ANNIVERSARY: 3 ½ STARS. “creates a pressure-cooker of tension and menace.”
SYNOPSIS: In “Anniversary,” a new thriller now playing in theatres, Diane Lane and Kyle Chandler play Ellen and Paul, a liberal Georgetown University academic and chef celebrating twenty-five years of marriage. When Liz (Phoebe Dynevor), their son Josh’s (Dylan O’Brien) new girlfriend, writes a political screed titled “The Change: The New Social Contract,” its success sows the seeds of discontent within the family and the country.
CAST: Diane Lane, Kyle Chandler, Madeline Brewer, Zoey Deutch, Phoebe Dynevor, Mckenna Grace, Daryl McCormack, and Dylan O’Brien. Directed by Jan Komasa.
REVIEW: One of the least subtle films of the year, “Anniversary” dives headfirst into a maelstrom of ideological extremism, buried secrets and societal polarization.
Featuring a large ensemble cast of veterans and newcomers, “Anniversary” begins at a lavish 25th anniversary celebration for Ellen and Paul (Diane Lane and Kyle Chandler).

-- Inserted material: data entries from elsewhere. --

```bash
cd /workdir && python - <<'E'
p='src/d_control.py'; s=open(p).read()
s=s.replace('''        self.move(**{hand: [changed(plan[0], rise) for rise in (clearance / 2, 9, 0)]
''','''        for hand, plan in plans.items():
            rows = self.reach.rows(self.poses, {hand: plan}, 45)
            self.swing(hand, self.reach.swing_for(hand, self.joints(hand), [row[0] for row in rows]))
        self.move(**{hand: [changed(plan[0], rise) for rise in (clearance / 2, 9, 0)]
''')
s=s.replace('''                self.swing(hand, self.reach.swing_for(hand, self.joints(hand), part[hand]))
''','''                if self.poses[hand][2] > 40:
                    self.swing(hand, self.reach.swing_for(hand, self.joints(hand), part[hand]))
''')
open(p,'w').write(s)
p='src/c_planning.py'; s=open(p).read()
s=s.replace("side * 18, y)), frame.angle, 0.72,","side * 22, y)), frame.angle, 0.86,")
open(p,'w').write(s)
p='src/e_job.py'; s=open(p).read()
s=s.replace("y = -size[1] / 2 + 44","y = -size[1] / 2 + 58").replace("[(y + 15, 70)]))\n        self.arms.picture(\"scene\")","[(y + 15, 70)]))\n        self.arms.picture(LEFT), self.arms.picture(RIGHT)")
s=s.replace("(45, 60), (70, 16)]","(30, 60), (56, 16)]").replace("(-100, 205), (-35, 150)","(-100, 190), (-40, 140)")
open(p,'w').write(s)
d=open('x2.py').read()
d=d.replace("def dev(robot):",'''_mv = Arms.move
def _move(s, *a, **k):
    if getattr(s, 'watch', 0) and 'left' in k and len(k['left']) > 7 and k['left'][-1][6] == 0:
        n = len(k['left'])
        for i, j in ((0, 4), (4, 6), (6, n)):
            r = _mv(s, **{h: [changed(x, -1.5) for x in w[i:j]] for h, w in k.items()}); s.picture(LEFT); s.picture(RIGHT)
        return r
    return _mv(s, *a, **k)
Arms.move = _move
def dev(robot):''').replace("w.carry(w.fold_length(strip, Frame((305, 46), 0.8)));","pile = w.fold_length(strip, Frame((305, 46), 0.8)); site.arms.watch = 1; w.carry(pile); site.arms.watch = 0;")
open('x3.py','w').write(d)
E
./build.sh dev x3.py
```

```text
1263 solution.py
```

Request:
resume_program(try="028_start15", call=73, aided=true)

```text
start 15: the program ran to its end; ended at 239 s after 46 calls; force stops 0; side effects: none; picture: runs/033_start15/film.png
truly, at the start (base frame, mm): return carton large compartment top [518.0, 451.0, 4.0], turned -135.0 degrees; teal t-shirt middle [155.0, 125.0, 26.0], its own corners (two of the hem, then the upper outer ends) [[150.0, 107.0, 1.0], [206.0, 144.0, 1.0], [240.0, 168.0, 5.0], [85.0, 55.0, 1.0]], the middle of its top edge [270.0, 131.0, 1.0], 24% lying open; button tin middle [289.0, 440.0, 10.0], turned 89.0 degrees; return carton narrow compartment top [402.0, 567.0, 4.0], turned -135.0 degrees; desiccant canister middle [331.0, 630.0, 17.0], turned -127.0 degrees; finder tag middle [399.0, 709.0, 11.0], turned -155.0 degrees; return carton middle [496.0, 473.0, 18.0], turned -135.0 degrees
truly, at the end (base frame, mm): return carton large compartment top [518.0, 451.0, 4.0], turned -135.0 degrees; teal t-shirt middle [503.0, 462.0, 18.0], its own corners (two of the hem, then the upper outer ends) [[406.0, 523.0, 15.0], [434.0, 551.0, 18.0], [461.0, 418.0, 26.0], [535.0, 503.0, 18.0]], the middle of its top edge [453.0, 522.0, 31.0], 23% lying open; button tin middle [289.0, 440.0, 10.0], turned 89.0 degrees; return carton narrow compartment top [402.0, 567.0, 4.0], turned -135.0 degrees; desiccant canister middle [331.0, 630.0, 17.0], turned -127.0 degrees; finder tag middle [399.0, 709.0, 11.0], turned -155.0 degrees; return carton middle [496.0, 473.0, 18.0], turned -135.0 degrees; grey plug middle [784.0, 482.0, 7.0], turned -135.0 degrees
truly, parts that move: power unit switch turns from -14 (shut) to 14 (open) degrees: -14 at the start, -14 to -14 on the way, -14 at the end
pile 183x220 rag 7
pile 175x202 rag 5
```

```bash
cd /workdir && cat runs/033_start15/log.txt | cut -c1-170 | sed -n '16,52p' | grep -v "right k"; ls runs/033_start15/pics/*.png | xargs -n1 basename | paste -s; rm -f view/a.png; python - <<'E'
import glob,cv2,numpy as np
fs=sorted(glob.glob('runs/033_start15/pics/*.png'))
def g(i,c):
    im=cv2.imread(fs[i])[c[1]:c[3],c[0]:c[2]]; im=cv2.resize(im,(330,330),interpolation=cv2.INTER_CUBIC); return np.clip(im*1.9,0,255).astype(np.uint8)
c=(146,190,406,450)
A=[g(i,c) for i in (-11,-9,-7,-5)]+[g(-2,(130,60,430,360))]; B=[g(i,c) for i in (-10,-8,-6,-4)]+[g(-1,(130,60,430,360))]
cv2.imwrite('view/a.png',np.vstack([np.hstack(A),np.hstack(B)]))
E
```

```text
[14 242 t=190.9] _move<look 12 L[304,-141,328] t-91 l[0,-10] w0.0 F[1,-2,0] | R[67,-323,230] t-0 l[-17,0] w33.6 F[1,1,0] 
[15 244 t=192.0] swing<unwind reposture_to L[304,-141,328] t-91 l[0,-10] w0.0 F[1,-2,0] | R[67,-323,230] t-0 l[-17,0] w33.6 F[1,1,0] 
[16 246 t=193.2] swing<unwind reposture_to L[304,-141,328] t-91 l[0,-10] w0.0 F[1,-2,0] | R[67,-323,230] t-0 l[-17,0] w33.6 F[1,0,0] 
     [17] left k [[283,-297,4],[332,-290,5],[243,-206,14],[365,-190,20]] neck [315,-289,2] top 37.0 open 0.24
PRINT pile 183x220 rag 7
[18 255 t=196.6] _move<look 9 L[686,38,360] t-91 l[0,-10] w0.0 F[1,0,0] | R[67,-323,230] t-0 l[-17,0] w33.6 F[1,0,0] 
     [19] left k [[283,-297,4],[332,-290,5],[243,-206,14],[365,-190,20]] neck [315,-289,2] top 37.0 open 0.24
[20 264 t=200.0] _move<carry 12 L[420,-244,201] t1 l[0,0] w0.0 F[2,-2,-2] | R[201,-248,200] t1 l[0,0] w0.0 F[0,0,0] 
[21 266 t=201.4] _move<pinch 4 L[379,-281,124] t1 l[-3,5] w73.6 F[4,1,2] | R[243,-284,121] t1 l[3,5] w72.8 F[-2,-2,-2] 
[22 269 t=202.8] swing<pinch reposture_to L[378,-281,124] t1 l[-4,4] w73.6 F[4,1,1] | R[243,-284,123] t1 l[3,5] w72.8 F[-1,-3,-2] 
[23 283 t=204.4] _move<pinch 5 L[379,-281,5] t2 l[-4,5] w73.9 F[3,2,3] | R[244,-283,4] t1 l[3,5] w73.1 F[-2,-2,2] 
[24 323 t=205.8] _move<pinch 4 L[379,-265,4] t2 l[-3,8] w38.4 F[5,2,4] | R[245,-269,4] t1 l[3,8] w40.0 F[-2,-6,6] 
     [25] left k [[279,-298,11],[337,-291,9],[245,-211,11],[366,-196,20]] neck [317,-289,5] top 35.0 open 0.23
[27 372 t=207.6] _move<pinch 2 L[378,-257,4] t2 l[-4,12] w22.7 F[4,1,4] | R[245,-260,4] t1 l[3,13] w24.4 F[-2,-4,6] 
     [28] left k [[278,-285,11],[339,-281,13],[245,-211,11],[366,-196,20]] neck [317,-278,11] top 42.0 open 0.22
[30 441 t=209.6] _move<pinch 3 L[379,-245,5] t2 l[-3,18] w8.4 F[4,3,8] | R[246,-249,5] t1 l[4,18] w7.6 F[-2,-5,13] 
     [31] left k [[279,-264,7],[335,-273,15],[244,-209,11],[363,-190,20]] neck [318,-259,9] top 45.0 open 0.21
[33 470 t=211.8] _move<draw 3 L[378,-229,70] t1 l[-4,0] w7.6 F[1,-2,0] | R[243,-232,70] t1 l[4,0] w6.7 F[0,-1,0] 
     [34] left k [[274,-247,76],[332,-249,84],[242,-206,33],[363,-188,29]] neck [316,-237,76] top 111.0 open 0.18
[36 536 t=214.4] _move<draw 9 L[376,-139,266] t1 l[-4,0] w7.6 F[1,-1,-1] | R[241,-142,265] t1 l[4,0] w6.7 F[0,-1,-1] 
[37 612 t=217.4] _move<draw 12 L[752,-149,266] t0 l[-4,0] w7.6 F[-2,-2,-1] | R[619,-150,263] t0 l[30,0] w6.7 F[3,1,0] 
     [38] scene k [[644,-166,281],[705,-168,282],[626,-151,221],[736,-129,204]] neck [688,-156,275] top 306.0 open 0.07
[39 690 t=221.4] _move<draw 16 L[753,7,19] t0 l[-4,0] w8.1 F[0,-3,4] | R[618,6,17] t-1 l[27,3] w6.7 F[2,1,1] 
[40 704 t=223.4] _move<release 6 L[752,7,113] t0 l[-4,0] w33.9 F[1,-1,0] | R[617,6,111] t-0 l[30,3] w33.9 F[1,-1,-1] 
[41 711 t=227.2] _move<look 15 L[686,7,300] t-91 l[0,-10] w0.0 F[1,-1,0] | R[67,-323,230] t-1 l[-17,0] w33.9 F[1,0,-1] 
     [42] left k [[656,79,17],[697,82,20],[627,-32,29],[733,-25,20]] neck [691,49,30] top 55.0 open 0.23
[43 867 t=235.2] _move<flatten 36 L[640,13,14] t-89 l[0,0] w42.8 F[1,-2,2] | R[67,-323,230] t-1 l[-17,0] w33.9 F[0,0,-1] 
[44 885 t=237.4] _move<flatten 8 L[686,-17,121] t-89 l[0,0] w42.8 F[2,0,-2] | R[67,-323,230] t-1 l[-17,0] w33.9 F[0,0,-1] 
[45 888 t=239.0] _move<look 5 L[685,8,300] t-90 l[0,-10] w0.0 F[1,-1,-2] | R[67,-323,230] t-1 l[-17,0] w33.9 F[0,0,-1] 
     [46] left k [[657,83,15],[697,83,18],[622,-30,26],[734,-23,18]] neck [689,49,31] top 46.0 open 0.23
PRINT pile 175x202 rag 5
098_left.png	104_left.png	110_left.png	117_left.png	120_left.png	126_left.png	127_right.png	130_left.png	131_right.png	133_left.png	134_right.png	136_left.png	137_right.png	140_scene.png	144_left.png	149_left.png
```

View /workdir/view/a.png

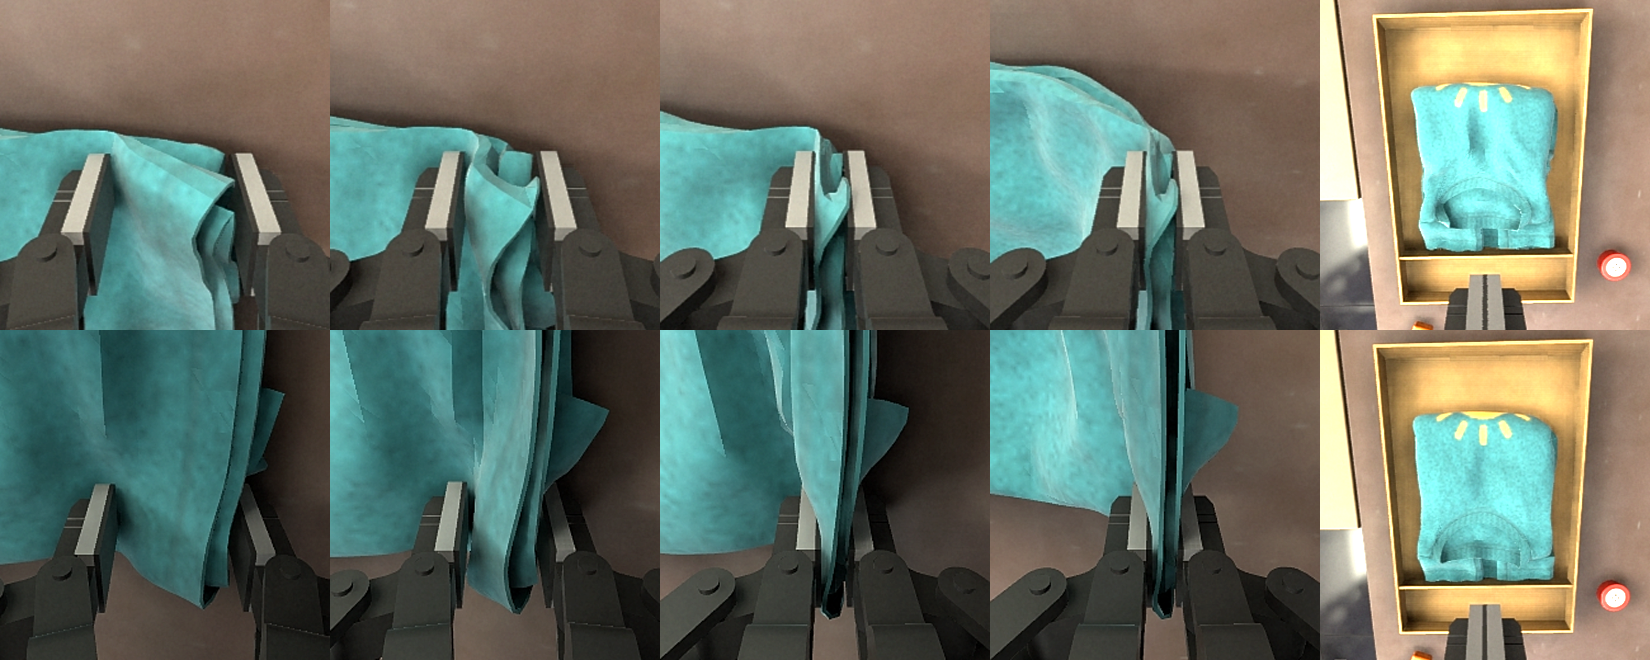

Son Josh’s (Dylan O’Brien) date is Liz (Phoebe Dynevor), a former student of Ellen’s, kicked out of school after Ellen denounced her radical views. She’s now the author of “The Change: The New Social Contract,” a political diatribe supporting the implication of a “no-party” system that aims to “put the ‘united’ back in these states of America.”
As the book becomes a national best-seller Ellen can’t hide her disapproval with its ideas of a singular, unified national belief system. “The book is a weapon,” she says amid her growing concerns for the fate of democracy as a spawning movement known as The Change, endorse pledging an oath to an alternate American flag.
Liz’s newfound popularity during the rise of The Change—“The greatest movement in the history of this nation.”—reveals fractures in Ellen and Paul’s family and in the country. “Everything around us is changing,” says daughter Birdie (Mckenna Grace). “Fear went mainstream.
A study of radicalism, “Anniversary” delivers its message with the force of a knee to the groin. Director Jan Komasa, working from a screenplay by Lori Rosene-Gambino, keeps the telling of the cautionary tale taut, creating a pressure-cooker of tension and menace.
The ideological conflict between the family—the “Non-Changers”—and The Change escalates quickly, but Komasa smartly keeps the focus on the individuals and the radical transformations in their lives. “You have obliterated us,” Ellen says to Liz. “What more do you want?”
O’Brien is chilling as he navigates Josh’s transformation from failed writer to intimidating demagogue. A contentious scene between Josh and Paul allows O’Brien and Chandler to explore the boundaries of the polarization that has gripped the family in a powerful fashion.
That edgy conflict drips with ice, but it is the helplessness Ellen and Paul, once a couple living their best lives, feels as their existence is completely upended by The Change that resonates. “You need to decide,” a census taker tells them, “whether you’re with us for against us.”
“Anniversary” is a provocative, timely drama that swings for the fences, and while the portrait it paints of extremism is vivid, and in many ways uncompromising, it is the personal toll of the characters that unnerves.